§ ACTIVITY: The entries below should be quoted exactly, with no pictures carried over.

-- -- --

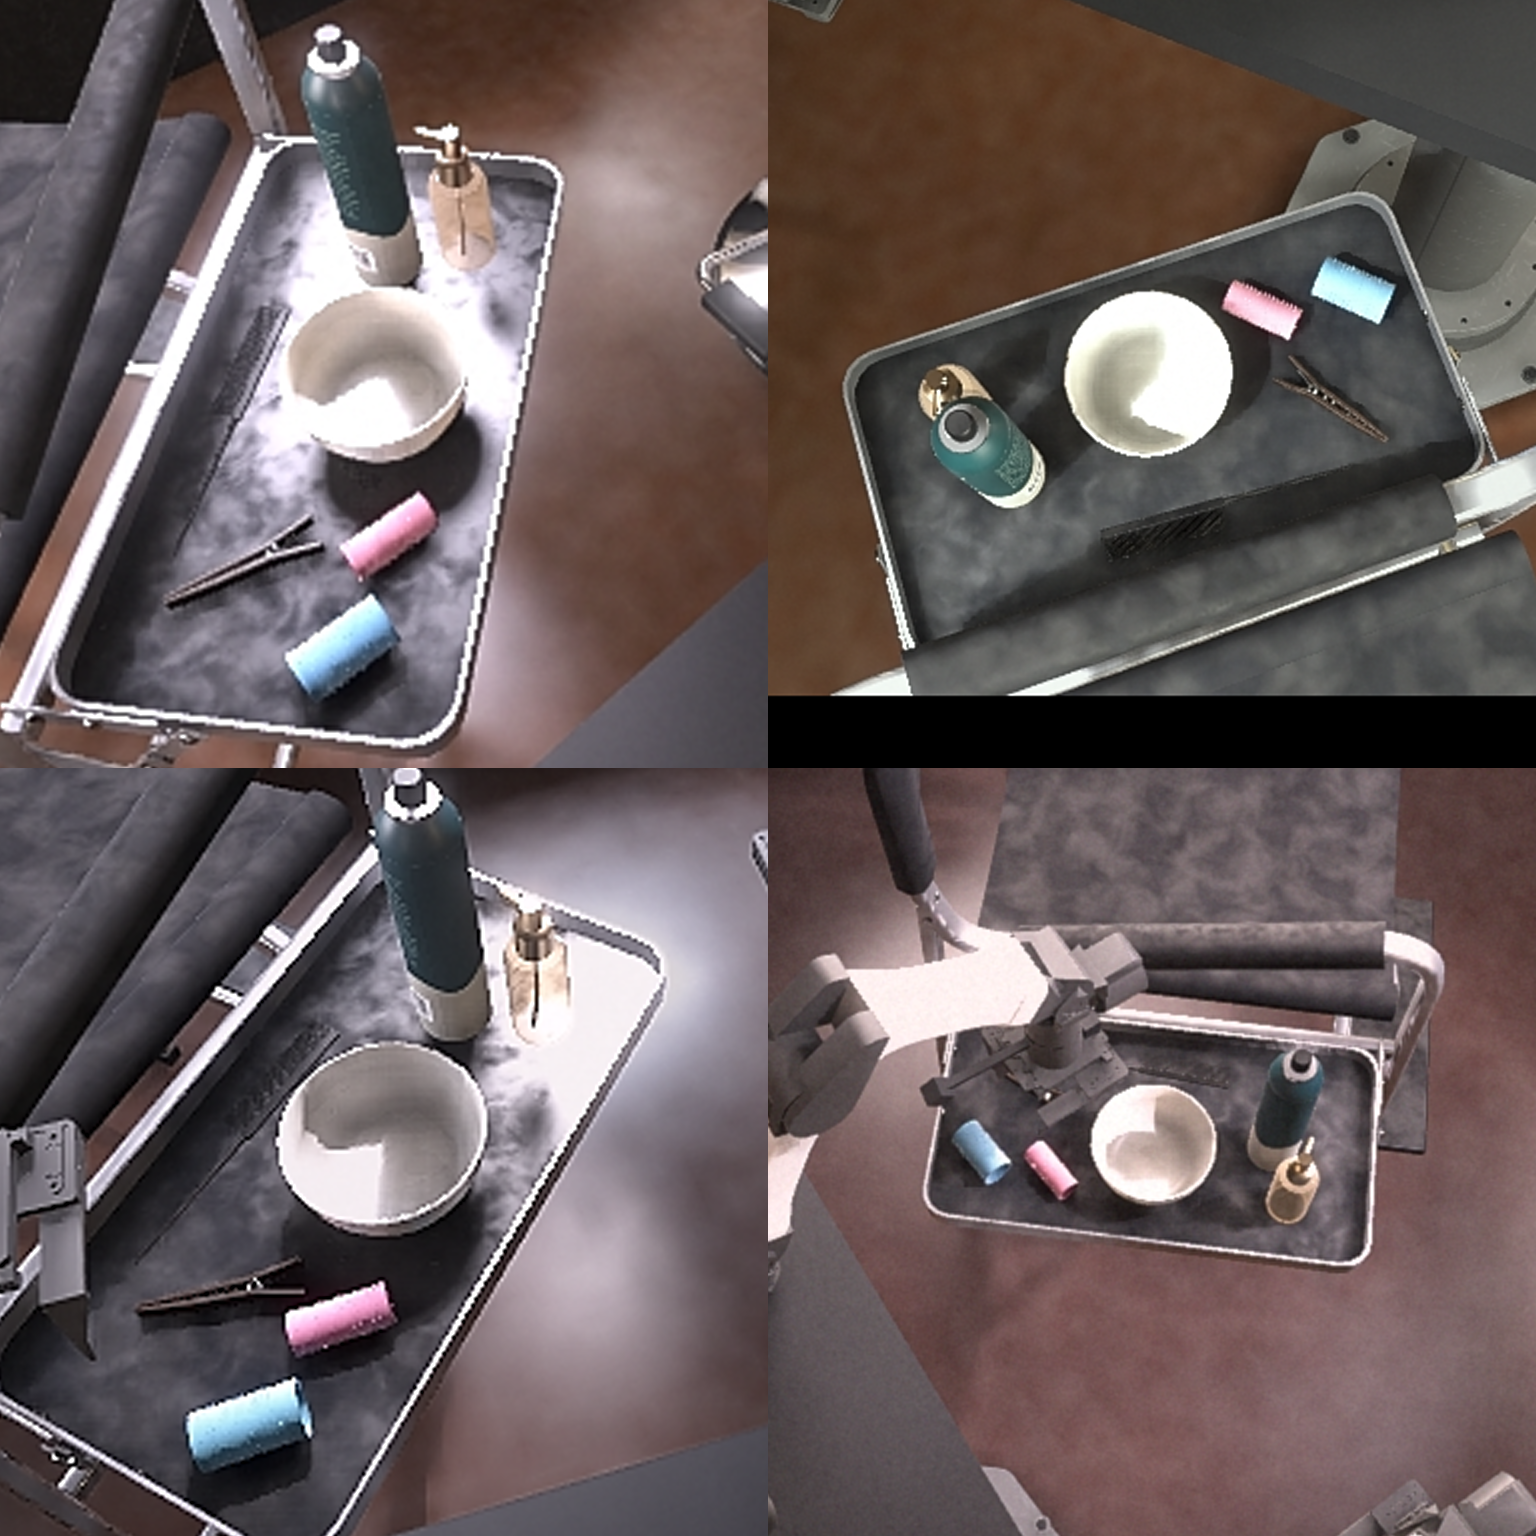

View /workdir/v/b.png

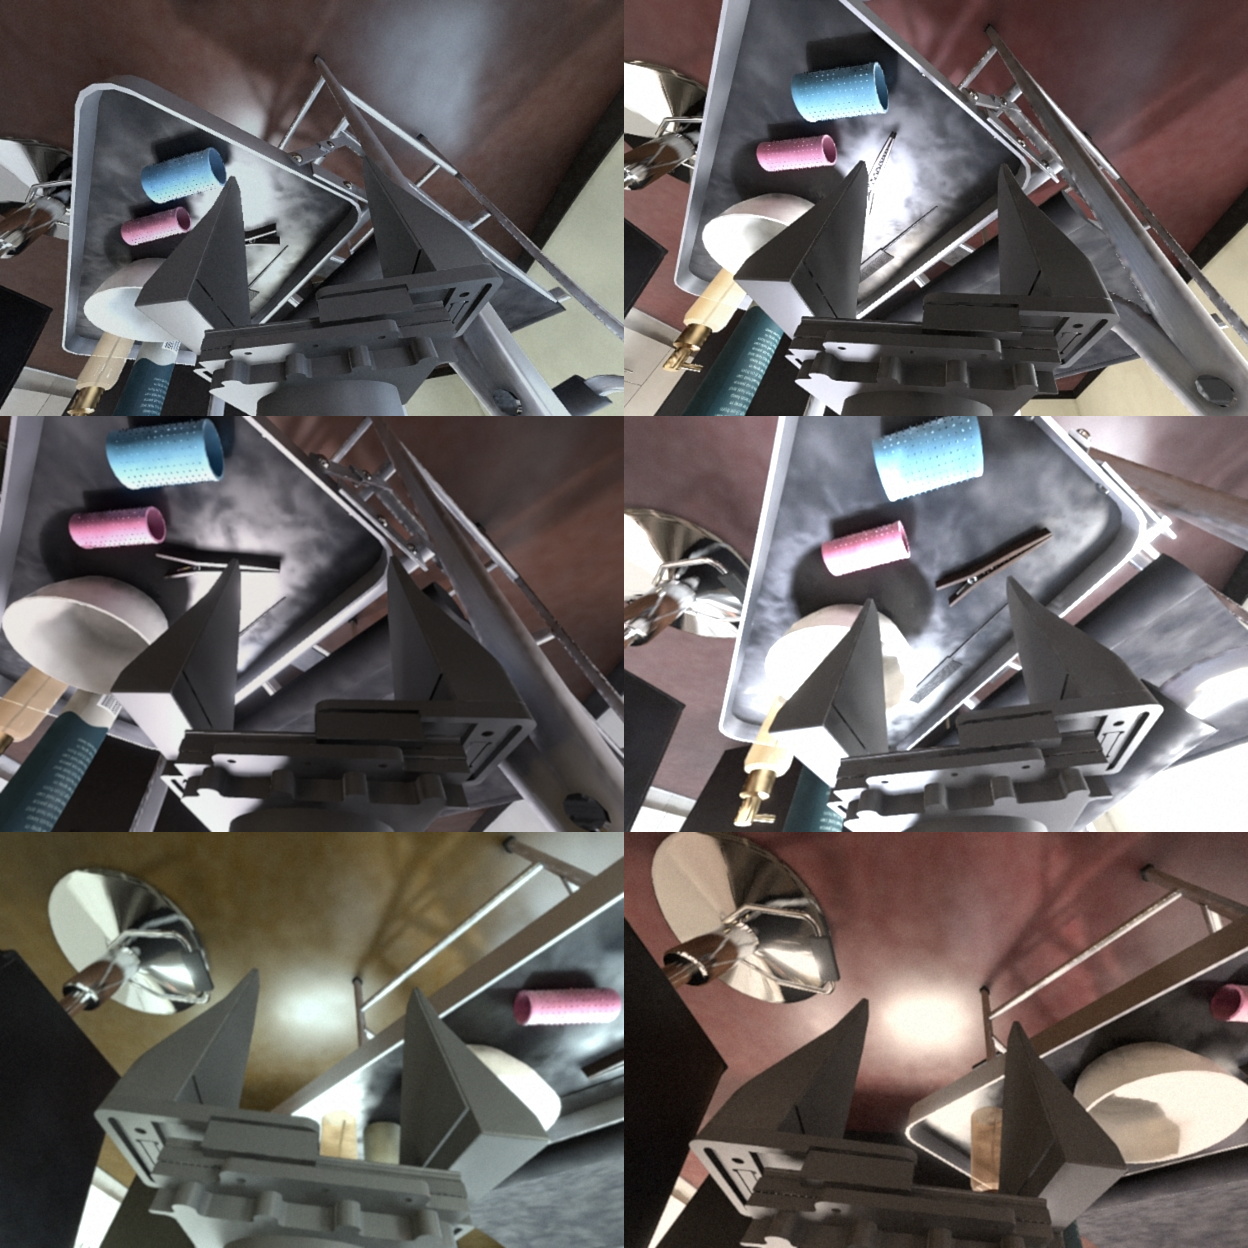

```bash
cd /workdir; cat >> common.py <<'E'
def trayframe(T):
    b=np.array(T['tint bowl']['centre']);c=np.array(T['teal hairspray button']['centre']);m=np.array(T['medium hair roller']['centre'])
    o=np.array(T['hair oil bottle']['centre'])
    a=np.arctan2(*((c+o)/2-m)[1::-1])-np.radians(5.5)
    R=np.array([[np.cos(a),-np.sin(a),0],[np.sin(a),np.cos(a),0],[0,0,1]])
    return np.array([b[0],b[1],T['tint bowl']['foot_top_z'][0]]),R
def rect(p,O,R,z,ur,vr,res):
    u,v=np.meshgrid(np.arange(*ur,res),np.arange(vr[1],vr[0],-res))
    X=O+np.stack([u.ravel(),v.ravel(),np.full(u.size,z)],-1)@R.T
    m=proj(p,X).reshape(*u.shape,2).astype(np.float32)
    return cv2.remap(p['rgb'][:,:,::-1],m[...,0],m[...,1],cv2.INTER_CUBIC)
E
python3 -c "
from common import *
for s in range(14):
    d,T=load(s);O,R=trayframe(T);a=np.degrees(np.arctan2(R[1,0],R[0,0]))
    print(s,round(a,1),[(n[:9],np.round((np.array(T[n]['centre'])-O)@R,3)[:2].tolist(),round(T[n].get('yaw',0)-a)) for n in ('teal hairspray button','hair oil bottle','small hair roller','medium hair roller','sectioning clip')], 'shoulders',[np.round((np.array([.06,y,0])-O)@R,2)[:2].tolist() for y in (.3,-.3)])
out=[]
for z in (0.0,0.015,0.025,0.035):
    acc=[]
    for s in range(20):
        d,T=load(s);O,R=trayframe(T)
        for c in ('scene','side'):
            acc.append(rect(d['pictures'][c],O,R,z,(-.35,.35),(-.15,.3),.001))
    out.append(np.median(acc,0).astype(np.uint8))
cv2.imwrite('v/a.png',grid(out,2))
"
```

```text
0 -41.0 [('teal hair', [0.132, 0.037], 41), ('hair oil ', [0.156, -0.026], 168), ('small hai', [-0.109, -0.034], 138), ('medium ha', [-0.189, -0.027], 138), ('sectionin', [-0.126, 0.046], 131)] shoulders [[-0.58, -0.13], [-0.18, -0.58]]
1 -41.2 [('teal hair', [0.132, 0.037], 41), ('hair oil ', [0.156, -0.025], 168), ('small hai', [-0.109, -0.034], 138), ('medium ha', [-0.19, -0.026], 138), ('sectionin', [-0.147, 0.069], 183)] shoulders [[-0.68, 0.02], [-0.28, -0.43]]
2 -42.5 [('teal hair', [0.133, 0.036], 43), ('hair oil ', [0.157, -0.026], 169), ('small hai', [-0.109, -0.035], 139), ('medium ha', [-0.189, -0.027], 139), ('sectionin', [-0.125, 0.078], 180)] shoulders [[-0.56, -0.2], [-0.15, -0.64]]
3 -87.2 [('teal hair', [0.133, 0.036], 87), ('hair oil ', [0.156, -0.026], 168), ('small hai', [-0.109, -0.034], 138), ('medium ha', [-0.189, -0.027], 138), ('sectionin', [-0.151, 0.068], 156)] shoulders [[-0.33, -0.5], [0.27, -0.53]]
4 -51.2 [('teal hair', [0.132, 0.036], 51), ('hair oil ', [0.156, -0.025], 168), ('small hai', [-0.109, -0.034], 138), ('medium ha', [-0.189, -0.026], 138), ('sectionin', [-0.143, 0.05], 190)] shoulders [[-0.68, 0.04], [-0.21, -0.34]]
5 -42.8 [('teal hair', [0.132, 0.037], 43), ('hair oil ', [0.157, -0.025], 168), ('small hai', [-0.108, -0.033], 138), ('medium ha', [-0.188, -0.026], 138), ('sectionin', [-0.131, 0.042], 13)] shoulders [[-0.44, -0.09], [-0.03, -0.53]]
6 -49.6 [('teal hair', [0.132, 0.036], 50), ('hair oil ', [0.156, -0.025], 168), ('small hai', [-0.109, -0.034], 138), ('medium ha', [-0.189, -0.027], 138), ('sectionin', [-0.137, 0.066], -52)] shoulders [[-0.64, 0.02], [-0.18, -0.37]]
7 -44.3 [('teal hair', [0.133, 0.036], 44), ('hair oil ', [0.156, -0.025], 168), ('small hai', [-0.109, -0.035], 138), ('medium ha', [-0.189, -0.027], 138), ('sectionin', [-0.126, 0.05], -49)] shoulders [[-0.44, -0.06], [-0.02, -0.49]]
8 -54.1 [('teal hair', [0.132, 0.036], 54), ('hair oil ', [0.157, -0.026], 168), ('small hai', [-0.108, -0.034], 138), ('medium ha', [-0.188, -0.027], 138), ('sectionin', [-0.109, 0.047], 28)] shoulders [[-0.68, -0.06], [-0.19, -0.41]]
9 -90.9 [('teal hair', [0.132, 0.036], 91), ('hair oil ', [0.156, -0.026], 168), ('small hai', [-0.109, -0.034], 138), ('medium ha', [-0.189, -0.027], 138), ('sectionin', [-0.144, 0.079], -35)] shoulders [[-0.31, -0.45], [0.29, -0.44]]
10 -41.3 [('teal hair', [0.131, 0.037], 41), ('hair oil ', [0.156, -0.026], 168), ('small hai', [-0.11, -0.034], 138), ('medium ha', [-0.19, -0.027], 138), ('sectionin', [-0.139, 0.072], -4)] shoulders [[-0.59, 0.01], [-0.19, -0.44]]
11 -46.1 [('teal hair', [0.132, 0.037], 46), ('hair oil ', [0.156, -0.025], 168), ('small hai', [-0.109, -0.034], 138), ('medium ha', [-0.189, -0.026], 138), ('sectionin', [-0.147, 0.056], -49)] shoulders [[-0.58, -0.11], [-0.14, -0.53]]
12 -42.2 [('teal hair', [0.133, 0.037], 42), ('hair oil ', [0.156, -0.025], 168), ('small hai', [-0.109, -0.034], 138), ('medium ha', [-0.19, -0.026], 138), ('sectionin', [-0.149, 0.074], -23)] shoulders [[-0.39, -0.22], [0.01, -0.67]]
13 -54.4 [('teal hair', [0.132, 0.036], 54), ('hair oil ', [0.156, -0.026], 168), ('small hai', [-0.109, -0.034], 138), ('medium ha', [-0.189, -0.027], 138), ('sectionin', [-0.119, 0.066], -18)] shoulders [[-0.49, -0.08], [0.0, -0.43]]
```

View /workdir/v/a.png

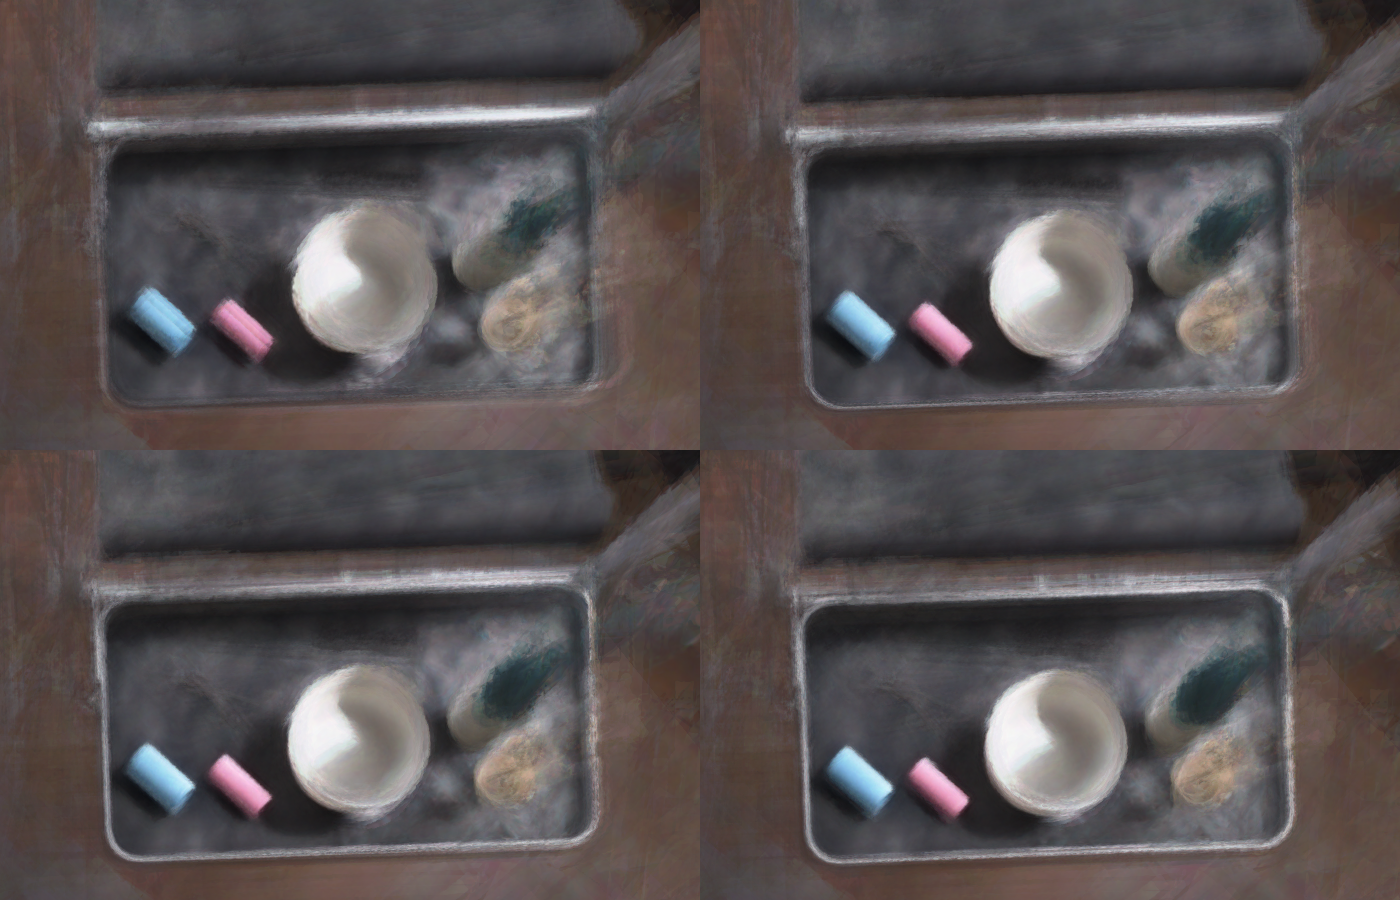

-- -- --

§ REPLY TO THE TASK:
View /workdir/v/b.png


```bash
cd /workdir; cat >> common.py <<'E'
def trayframe(T):
    b=np.array(T['tint bowl']['centre']);c=np.array(T['teal hairspray button']['centre']);m=np.array(T['medium hair roller']['centre'])
    o=np.array(T['hair oil bottle']['centre'])
    a=np.arctan2(*((c+o)/2-m)[1::-1])-np.radians(5.5)
    R=np.array([[np.cos(a),-np.sin(a),0],[np.sin(a),np.cos(a),0],[0,0,1]])
    return np.array([b[0],b[1],T['tint bowl']['foot_top_z'][0]]),R
def rect(p,O,R,z,ur,vr,res):
    u,v=np.meshgrid(np.arange(*ur,res),np.arange(vr[1],vr[0],-res))
    X=O+np.stack([u.ravel(),v.ravel(),np.full(u.size,z)],-1)@R.T
    m=proj(p,X).reshape(*u.shape,2).astype(np.float32)
    return cv2.remap(p['rgb'][:,:,::-1],m[...,0],m[...,1],cv2.INTER_CUBIC)
E
python3 -c "
from common import *
for s in range(14):
    d,T=load(s);O,R=trayframe(T);a=np.degrees(np.arctan2(R[1,0],R[0,0]))
    print(s,round(a,1),[(n[:9],np.round((np.array(T[n]['centre'])-O)@R,3)[:2].tolist(),round(T[n].get('yaw',0)-a)) for n in ('teal hairspray button','hair oil bottle','small hair roller','medium hair roller','sectioning clip')], 'shoulders',[np.round((np.array([.06,y,0])-O)@R,2)[:2].tolist() for y in (.3,-.3)])
out=[]
for z in (0.0,0.015,0.025,0.035):
    acc=[]
    for s in range(20):
        d,T=load(s);O,R=trayframe(T)
        for c in ('scene','side'):
            acc.append(rect(d['pictures'][c],O,R,z,(-.35,.35),(-.15,.3),.001))
    out.append(np.median(acc,0).astype(np.uint8))
cv2.imwrite('v/a.png',grid(out,2))
"
```

```text
0 -41.0 [('teal hair', [0.132, 0.037], 41), ('hair oil ', [0.156, -0.026], 168), ('small hai', [-0.109, -0.034], 138), ('medium ha', [-0.189, -0.027], 138), ('sectionin', [-0.126, 0.046], 131)] shoulders [[-0.58, -0.13], [-0.18, -0.58]]
1 -41.2 [('teal hair', [0.132, 0.037], 41), ('hair oil ', [0.156, -0.025], 168), ('small hai', [-0.109, -0.034], 138), ('medium ha', [-0.19, -0.026], 138), ('sectionin', [-0.147, 0.069], 183)] shoulders [[-0.68, 0.02], [-0.28, -0.43]]
2 -42.5 [('teal hair', [0.133, 0.036], 43), ('hair oil ', [0.157, -0.026], 169), ('small hai', [-0.109, -0.035], 139), ('medium ha', [-0.189, -0.027], 139), ('sectionin', [-0.125, 0.078], 180)] shoulders [[-0.56, -0.2], [-0.15, -0.64]]
3 -87.2 [('teal hair', [0.133, 0.036], 87), ('hair oil ', [0.156, -0.026], 168), ('small hai', [-0.109, -0.034], 138), ('medium ha', [-0.189, -0.027], 138), ('sectionin', [-0.151, 0.068], 156)] shoulders [[-0.33, -0.5], [0.27, -0.53]]
4 -51.2 [('teal hair', [0.132, 0.036], 51), ('hair oil ', [0.156, -0.025], 168), ('small hai', [-0.109, -0.034], 138), ('medium ha', [-0.189, -0.026], 138), ('sectionin', [-0.143, 0.05], 190)] shoulders [[-0.68, 0.04], [-0.21, -0.34]]
5 -42.8 [('teal hair', [0.132, 0.037], 43), ('hair oil ', [0.157, -0.025], 168), ('small hai', [-0.108, -0.033], 138), ('medium ha', [-0.188, -0.026], 138), ('sectionin', [-0.131, 0.042], 13)] shoulders [[-0.44, -0.09], [-0.03, -0.53]]
6 -49.6 [('teal hair', [0.132, 0.036], 50), ('hair oil ', [0.156, -0.025], 168), ('small hai', [-0.109, -0.034], 138), ('medium ha', [-0.189, -0.027], 138), ('sectionin', [-0.137, 0.066], -52)] shoulders [[-0.64, 0.02], [-0.18, -0.37]]
7 -44.3 [('teal hair', [0.133, 0.036], 44), ('hair oil ', [0.156, -0.025], 168), ('small hai', [-0.109, -0.035], 138), ('medium ha', [-0.189, -0.027], 138), ('sectionin', [-0.126, 0.05], -49)] shoulders [[-0.44, -0.06], [-0.02, -0.49]]
8 -54.1 [('teal hair', [0.132, 0.036], 54), ('hair oil ', [0.157, -0.026], 168), ('small hai', [-0.108, -0.034], 138), ('medium ha', [-0.188, -0.027], 138), ('sectionin', [-0.109, 0.047], 28)] shoulders [[-0.68, -0.06], [-0.19, -0.41]]
9 -90.9 [('teal hair', [0.132, 0.036], 91), ('hair oil ', [0.156, -0.026], 168), ('small hai', [-0.109, -0.034], 138), ('medium ha', [-0.189, -0.027], 138), ('sectionin', [-0.144, 0.079], -35)] shoulders [[-0.31, -0.45], [0.29, -0.44]]
10 -41.3 [('teal hair', [0.131, 0.037], 41), ('hair oil ', [0.156, -0.026], 168), ('small hai', [-0.11, -0.034], 138), ('medium ha', [-0.19, -0.027], 138), ('sectionin', [-0.139, 0.072], -4)] shoulders [[-0.59, 0.01], [-0.19, -0.44]]
11 -46.1 [('teal hair', [0.132, 0.037], 46), ('hair oil ', [0.156, -0.025], 168), ('small hai', [-0.109, -0.034], 138), ('medium ha', [-0.189, -0.026], 138), ('sectionin', [-0.147, 0.056], -49)] shoulders [[-0.58, -0.11], [-0.14, -0.53]]
12 -42.2 [('teal hair', [0.133, 0.037], 42), ('hair oil ', [0.156, -0.025], 168), ('small hai', [-0.109, -0.034], 138), ('medium ha', [-0.19, -0.026], 138), ('sectionin', [-0.149, 0.074], -23)] shoulders [[-0.39, -0.22], [0.01, -0.67]]
13 -54.4 [('teal hair', [0.132, 0.036], 54), ('hair oil ', [0.156, -0.026], 168), ('small hai', [-0.109, -0.034], 138), ('medium ha', [-0.189, -0.027], 138), ('sectionin', [-0.119, 0.066], -18)] shoulders [[-0.49, -0.08], [0.0, -0.43]]
```

View /workdir/v/a.png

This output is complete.